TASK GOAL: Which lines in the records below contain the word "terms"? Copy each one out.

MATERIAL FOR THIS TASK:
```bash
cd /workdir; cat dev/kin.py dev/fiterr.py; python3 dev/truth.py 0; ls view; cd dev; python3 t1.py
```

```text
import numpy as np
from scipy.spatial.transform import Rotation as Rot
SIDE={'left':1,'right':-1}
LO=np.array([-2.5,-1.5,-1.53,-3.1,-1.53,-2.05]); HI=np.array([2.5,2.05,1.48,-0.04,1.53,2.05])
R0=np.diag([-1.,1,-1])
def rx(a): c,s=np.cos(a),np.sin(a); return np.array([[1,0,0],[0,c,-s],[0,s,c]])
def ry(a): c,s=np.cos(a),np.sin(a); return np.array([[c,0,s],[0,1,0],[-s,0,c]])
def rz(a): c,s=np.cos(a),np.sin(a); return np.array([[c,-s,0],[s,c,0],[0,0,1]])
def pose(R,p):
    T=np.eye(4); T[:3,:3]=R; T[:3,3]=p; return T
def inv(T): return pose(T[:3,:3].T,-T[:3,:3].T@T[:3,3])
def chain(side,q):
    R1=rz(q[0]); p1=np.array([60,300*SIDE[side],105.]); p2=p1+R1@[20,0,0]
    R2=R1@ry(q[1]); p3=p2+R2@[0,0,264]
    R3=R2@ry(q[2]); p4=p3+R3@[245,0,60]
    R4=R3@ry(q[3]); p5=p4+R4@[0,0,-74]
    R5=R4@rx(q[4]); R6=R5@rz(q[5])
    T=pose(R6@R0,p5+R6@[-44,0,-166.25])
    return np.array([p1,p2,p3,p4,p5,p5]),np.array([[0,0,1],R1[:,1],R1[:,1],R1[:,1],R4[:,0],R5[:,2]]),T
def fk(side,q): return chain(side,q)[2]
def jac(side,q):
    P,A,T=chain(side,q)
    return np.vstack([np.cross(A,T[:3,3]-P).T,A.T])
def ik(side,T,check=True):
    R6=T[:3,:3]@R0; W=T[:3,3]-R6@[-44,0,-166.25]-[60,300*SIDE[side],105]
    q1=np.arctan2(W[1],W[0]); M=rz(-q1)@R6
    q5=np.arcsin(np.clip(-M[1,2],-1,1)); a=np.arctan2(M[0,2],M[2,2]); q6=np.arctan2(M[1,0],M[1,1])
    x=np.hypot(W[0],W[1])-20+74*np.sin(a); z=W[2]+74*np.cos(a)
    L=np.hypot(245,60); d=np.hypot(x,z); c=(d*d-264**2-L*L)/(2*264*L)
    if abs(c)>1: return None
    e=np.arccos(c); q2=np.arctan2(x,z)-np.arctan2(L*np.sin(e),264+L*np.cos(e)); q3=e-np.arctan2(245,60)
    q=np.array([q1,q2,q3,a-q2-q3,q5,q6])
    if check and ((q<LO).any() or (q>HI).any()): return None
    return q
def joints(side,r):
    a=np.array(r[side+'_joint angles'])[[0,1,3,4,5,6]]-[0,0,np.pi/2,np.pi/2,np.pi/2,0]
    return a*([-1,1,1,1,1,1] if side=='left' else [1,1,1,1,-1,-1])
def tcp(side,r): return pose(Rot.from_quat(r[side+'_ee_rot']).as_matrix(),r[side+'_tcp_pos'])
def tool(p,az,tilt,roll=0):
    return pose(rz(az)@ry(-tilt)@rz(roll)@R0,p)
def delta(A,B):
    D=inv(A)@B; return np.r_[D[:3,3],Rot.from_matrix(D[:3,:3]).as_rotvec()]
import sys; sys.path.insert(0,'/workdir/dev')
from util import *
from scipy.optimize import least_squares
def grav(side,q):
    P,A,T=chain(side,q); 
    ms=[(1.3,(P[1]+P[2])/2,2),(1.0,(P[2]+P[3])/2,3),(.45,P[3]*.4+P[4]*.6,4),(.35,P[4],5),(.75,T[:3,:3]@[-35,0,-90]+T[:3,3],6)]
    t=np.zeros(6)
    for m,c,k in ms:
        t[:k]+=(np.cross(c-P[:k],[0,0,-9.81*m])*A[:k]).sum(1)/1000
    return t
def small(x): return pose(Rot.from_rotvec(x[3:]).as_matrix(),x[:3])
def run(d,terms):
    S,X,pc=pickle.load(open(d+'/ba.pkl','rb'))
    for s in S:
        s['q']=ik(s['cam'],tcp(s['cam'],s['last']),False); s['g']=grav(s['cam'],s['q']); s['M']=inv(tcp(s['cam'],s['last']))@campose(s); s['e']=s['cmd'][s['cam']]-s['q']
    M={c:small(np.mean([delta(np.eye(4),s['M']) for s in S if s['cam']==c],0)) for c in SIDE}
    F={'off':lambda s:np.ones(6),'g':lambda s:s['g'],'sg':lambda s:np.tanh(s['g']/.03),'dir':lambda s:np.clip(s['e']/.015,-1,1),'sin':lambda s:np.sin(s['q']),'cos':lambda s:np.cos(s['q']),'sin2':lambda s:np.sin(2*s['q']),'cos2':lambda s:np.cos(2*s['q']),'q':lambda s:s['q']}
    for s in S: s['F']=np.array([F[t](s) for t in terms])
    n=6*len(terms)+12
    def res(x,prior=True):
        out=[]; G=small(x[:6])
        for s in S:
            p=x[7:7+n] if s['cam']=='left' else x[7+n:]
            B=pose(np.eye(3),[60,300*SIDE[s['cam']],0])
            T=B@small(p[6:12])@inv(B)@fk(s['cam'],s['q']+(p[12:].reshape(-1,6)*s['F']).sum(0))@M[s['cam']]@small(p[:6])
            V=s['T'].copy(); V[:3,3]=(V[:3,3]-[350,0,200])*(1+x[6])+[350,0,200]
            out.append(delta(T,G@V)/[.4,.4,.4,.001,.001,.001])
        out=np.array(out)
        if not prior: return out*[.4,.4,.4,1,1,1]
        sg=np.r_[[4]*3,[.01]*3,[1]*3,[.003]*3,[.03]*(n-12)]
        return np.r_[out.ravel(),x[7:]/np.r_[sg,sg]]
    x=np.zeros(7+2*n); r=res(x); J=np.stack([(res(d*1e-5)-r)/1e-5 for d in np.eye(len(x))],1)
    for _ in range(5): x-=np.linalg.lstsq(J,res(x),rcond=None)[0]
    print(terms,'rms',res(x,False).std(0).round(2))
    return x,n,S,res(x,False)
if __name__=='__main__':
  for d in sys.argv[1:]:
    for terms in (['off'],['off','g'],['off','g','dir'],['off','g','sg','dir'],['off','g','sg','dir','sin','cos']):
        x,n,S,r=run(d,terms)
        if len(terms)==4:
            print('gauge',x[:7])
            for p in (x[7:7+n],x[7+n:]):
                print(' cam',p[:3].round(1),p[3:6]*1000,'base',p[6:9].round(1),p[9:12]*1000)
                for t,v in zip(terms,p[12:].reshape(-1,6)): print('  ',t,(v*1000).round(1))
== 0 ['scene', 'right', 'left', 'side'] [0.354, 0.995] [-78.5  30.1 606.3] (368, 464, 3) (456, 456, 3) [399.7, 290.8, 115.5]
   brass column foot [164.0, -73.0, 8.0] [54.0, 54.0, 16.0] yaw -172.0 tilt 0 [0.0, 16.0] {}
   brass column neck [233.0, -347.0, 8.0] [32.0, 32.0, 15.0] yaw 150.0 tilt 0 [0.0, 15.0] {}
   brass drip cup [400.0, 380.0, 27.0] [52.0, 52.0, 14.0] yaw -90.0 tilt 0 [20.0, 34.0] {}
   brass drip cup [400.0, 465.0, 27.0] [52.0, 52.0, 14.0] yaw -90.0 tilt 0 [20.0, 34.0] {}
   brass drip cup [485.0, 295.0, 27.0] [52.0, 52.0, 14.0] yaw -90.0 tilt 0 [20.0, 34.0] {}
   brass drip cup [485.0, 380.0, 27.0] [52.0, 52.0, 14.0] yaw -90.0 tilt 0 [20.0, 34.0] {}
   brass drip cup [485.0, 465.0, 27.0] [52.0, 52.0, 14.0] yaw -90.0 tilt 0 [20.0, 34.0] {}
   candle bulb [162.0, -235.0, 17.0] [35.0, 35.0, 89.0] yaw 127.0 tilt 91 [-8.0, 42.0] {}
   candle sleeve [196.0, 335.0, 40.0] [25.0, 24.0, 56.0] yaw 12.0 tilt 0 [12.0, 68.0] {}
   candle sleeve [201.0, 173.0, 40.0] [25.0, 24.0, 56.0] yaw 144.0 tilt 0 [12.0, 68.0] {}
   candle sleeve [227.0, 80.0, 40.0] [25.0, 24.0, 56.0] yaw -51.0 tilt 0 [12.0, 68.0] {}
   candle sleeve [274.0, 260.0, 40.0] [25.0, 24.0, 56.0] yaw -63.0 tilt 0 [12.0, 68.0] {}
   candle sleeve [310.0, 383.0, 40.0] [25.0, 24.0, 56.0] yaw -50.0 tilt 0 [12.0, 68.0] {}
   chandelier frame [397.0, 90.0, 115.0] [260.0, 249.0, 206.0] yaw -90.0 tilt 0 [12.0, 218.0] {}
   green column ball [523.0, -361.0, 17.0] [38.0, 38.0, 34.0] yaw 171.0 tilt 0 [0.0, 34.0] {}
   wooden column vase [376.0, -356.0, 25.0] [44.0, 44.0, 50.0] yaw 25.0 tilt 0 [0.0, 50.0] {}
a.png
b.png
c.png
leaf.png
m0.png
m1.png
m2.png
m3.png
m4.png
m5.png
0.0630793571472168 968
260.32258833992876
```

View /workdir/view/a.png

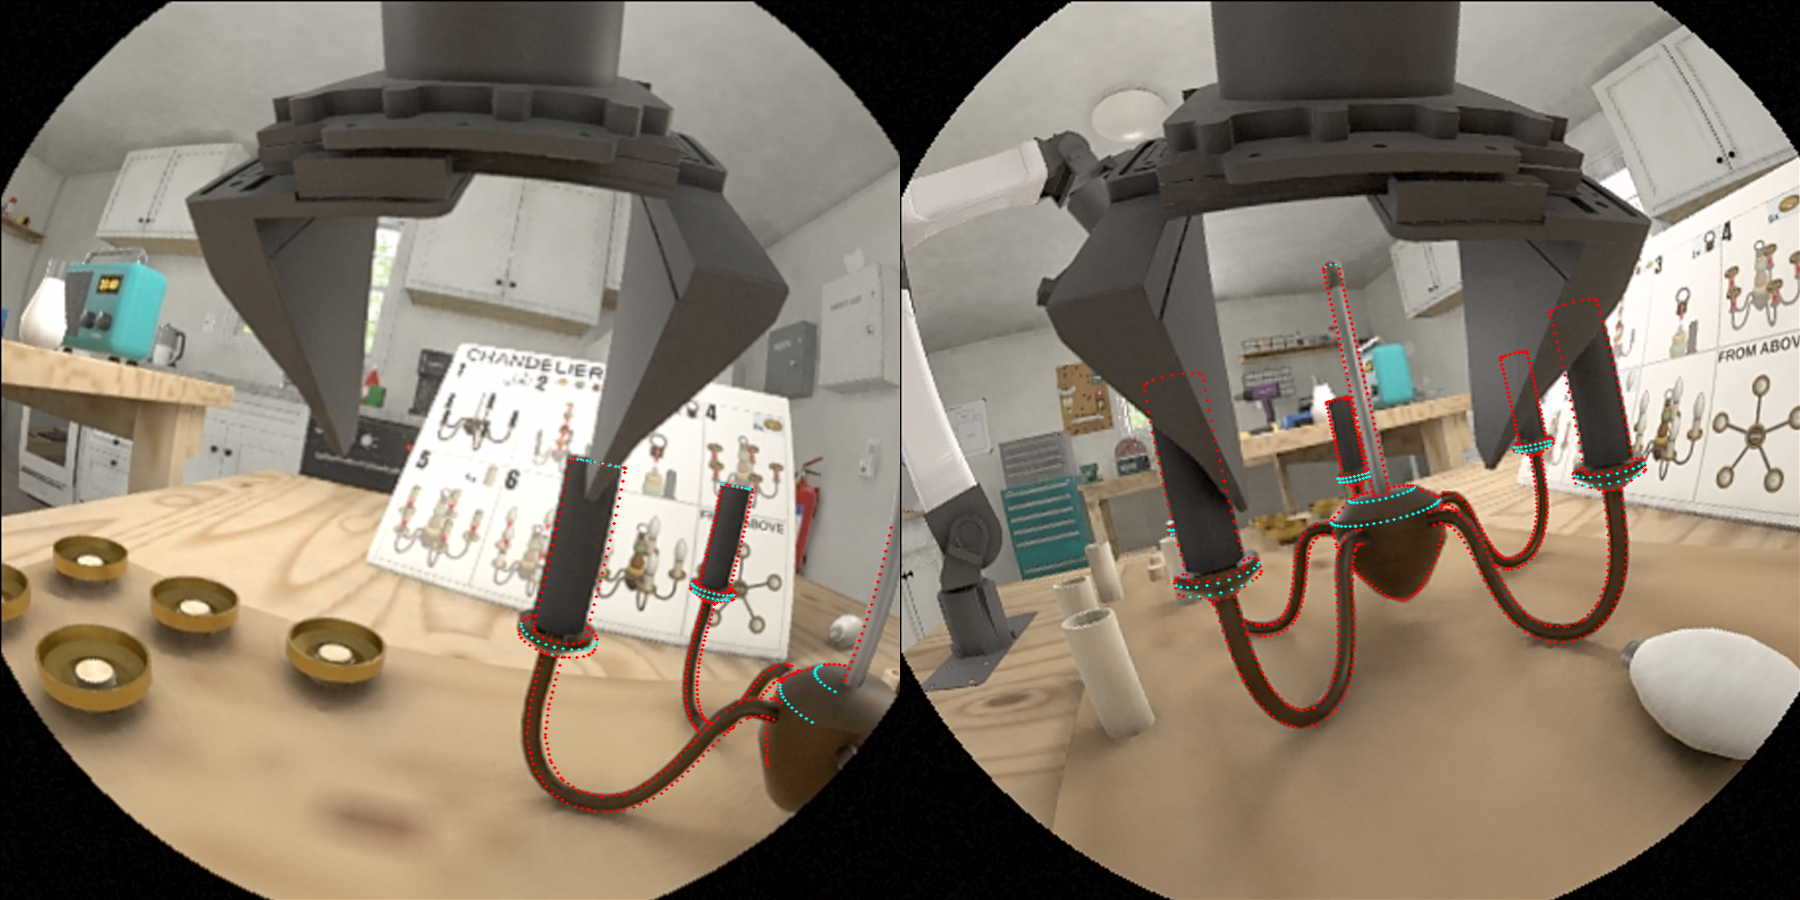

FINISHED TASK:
def run(d,terms):
    for s in S: s['F']=np.array([F[t](s) for t in terms])
    n=6*len(terms)+12
    print(terms,'rms',res(x,False).std(0).round(2))
    for terms in (['off'],['off','g'],['off','g','dir'],['off','g','sg','dir'],['off','g','sg','dir','sin','cos']):
        x,n,S,r=run(d,terms)
        if len(terms)==4:
                for t,v in zip(terms,p[12:].reshape(-1,6)): print('  ',t,(v*1000).round(1))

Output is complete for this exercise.